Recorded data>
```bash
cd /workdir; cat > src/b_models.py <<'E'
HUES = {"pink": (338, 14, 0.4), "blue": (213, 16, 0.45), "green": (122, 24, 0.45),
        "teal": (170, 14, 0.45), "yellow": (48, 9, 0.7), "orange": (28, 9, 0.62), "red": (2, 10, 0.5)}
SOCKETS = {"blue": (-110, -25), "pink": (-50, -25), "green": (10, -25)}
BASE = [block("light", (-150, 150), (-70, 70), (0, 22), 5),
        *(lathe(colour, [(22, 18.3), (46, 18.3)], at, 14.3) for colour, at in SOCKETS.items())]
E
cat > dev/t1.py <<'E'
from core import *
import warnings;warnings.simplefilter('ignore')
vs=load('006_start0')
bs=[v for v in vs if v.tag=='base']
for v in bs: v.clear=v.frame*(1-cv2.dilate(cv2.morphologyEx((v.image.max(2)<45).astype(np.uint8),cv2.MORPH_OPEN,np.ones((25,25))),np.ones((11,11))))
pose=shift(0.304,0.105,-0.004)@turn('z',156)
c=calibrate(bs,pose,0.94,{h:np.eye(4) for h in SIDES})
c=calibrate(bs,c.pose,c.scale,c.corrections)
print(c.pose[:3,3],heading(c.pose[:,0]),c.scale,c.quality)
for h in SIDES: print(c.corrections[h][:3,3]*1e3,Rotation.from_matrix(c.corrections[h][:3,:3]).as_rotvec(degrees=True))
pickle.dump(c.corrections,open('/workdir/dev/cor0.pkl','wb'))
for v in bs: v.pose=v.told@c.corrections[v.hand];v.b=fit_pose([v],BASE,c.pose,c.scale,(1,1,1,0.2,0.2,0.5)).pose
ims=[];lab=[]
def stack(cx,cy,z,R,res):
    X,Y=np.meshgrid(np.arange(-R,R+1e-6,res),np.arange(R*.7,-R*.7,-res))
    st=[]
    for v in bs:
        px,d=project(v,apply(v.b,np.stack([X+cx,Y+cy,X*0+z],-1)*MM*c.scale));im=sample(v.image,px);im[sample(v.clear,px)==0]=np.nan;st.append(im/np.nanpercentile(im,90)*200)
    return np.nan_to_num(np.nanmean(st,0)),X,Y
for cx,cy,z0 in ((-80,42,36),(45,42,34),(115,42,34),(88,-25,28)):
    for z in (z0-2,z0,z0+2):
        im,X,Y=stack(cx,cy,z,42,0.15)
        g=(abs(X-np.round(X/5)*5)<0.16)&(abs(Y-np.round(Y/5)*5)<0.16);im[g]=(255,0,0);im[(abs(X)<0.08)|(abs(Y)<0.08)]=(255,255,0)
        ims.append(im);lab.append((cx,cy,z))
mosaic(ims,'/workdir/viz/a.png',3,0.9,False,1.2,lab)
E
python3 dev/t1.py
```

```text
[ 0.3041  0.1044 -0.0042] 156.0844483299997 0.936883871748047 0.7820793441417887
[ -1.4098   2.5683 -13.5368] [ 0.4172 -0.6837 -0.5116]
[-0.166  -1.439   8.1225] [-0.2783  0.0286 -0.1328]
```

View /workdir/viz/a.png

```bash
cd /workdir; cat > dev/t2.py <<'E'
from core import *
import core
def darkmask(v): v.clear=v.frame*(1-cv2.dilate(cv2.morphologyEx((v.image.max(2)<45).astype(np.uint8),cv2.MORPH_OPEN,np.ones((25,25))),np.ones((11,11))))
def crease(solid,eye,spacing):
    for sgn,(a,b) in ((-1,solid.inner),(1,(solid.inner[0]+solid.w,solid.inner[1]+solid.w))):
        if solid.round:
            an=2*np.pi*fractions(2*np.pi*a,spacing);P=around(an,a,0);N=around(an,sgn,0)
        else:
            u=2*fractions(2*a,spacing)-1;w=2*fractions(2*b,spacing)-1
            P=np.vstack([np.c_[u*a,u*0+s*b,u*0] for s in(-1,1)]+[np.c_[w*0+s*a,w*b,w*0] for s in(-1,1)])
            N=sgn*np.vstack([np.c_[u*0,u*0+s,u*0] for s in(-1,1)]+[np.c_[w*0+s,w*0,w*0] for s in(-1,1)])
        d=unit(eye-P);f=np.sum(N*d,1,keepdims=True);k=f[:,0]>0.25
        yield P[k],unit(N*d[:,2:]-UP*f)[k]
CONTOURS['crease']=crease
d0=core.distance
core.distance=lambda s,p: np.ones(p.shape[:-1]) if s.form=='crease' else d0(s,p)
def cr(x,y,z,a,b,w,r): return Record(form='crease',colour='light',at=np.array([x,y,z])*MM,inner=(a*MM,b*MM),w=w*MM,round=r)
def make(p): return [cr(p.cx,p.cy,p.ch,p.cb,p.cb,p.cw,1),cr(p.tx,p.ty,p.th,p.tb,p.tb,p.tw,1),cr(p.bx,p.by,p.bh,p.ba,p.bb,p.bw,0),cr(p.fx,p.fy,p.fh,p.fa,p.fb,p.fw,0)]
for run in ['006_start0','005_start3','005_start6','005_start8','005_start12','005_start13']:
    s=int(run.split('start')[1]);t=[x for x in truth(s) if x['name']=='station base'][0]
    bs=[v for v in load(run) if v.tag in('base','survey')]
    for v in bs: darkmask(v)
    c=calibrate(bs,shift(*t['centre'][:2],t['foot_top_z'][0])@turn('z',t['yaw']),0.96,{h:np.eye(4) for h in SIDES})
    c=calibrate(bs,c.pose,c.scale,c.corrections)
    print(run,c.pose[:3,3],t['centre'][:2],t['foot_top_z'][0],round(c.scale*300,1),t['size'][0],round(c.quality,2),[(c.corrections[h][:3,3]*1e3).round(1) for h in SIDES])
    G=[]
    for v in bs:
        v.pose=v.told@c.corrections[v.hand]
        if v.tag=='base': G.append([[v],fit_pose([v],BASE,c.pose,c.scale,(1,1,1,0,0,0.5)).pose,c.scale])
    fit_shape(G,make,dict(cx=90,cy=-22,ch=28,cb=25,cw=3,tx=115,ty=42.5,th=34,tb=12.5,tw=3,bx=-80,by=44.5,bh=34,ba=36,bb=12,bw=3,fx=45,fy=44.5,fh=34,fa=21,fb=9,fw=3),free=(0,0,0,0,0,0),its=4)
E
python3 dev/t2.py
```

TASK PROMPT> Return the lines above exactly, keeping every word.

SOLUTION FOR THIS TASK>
```bash
cd /workdir; cat > src/b_models.py <<'E'
HUES = {"pink": (338, 14, 0.4), "blue": (213, 16, 0.45), "green": (122, 24, 0.45),
        "teal": (170, 14, 0.45), "yellow": (48, 9, 0.7), "orange": (28, 9, 0.62), "red": (2, 10, 0.5)}
SOCKETS = {"blue": (-110, -25), "pink": (-50, -25), "green": (10, -25)}
BASE = [block("light", (-150, 150), (-70, 70), (0, 22), 5),
        *(lathe(colour, [(22, 18.3), (46, 18.3)], at, 14.3) for colour, at in SOCKETS.items())]
E
cat > dev/t1.py <<'E'
from core import *
import warnings;warnings.simplefilter('ignore')
vs=load('006_start0')
bs=[v for v in vs if v.tag=='base']
for v in bs: v.clear=v.frame*(1-cv2.dilate(cv2.morphologyEx((v.image.max(2)<45).astype(np.uint8),cv2.MORPH_OPEN,np.ones((25,25))),np.ones((11,11))))
pose=shift(0.304,0.105,-0.004)@turn('z',156)
c=calibrate(bs,pose,0.94,{h:np.eye(4) for h in SIDES})
c=calibrate(bs,c.pose,c.scale,c.corrections)
print(c.pose[:3,3],heading(c.pose[:,0]),c.scale,c.quality)
for h in SIDES: print(c.corrections[h][:3,3]*1e3,Rotation.from_matrix(c.corrections[h][:3,:3]).as_rotvec(degrees=True))
pickle.dump(c.corrections,open('/workdir/dev/cor0.pkl','wb'))
for v in bs: v.pose=v.told@c.corrections[v.hand];v.b=fit_pose([v],BASE,c.pose,c.scale,(1,1,1,0.2,0.2,0.5)).pose
ims=[];lab=[]
def stack(cx,cy,z,R,res):
    X,Y=np.meshgrid(np.arange(-R,R+1e-6,res),np.arange(R*.7,-R*.7,-res))
    st=[]
    for v in bs:
        px,d=project(v,apply(v.b,np.stack([X+cx,Y+cy,X*0+z],-1)*MM*c.scale));im=sample(v.image,px);im[sample(v.clear,px)==0]=np.nan;st.append(im/np.nanpercentile(im,90)*200)
    return np.nan_to_num(np.nanmean(st,0)),X,Y
for cx,cy,z0 in ((-80,42,36),(45,42,34),(115,42,34),(88,-25,28)):
    for z in (z0-2,z0,z0+2):
        im,X,Y=stack(cx,cy,z,42,0.15)
        g=(abs(X-np.round(X/5)*5)<0.16)&(abs(Y-np.round(Y/5)*5)<0.16);im[g]=(255,0,0);im[(abs(X)<0.08)|(abs(Y)<0.08)]=(255,255,0)
        ims.append(im);lab.append((cx,cy,z))
mosaic(ims,'/workdir/viz/a.png',3,0.9,False,1.2,lab)
E
python3 dev/t1.py
```

```text
[ 0.3041  0.1044 -0.0042] 156.0844483299997 0.936883871748047 0.7820793441417887
[ -1.4098   2.5683 -13.5368] [ 0.4172 -0.6837 -0.5116]
[-0.166  -1.439   8.1225] [-0.2783  0.0286 -0.1328]
```

View /workdir/viz/a.png

```bash
cd /workdir; cat > dev/t2.py <<'E'
from core import *
import core
def darkmask(v): v.clear=v.frame*(1-cv2.dilate(cv2.morphologyEx((v.image.max(2)<45).astype(np.uint8),cv2.MORPH_OPEN,np.ones((25,25))),np.ones((11,11))))
def crease(solid,eye,spacing):
    for sgn,(a,b) in ((-1,solid.inner),(1,(solid.inner[0]+solid.w,solid.inner[1]+solid.w))):
        if solid.round:
            an=2*np.pi*fractions(2*np.pi*a,spacing);P=around(an,a,0);N=around(an,sgn,0)
        else:
            u=2*fractions(2*a,spacing)-1;w=2*fractions(2*b,spacing)-1
            P=np.vstack([np.c_[u*a,u*0+s*b,u*0] for s in(-1,1)]+[np.c_[w*0+s*a,w*b,w*0] for s in(-1,1)])
            N=sgn*np.vstack([np.c_[u*0,u*0+s,u*0] for s in(-1,1)]+[np.c_[w*0+s,w*0,w*0] for s in(-1,1)])
        d=unit(eye-P);f=np.sum(N*d,1,keepdims=True);k=f[:,0]>0.25
        yield P[k],unit(N*d[:,2:]-UP*f)[k]
CONTOURS['crease']=crease
d0=core.distance
core.distance=lambda s,p: np.ones(p.shape[:-1]) if s.form=='crease' else d0(s,p)
def cr(x,y,z,a,b,w,r): return Record(form='crease',colour='light',at=np.array([x,y,z])*MM,inner=(a*MM,b*MM),w=w*MM,round=r)
def make(p): return [cr(p.cx,p.cy,p.ch,p.cb,p.cb,p.cw,1),cr(p.tx,p.ty,p.th,p.tb,p.tb,p.tw,1),cr(p.bx,p.by,p.bh,p.ba,p.bb,p.bw,0),cr(p.fx,p.fy,p.fh,p.fa,p.fb,p.fw,0)]
for run in ['006_start0','005_start3','005_start6','005_start8','005_start12','005_start13']:
    s=int(run.split('start')[1]);t=[x for x in truth(s) if x['name']=='station base'][0]
    bs=[v for v in load(run) if v.tag in('base','survey')]
    for v in bs: darkmask(v)
    c=calibrate(bs,shift(*t['centre'][:2],t['foot_top_z'][0])@turn('z',t['yaw']),0.96,{h:np.eye(4) for h in SIDES})
    c=calibrate(bs,c.pose,c.scale,c.corrections)
    print(run,c.pose[:3,3],t['centre'][:2],t['foot_top_z'][0],round(c.scale*300,1),t['size'][0],round(c.quality,2),[(c.corrections[h][:3,3]*1e3).round(1) for h in SIDES])
    G=[]
    for v in bs:
        v.pose=v.told@c.corrections[v.hand]
        if v.tag=='base': G.append([[v],fit_pose([v],BASE,c.pose,c.scale,(1,1,1,0,0,0.5)).pose,c.scale])
    fit_shape(G,make,dict(cx=90,cy=-22,ch=28,cb=25,cw=3,tx=115,ty=42.5,th=34,tb=12.5,tw=3,bx=-80,by=44.5,bh=34,ba=36,bb=12,bw=3,fx=45,fy=44.5,fh=34,fa=21,fb=9,fw=3),free=(0,0,0,0,0,0),its=4)
E
python3 dev/t2.py
```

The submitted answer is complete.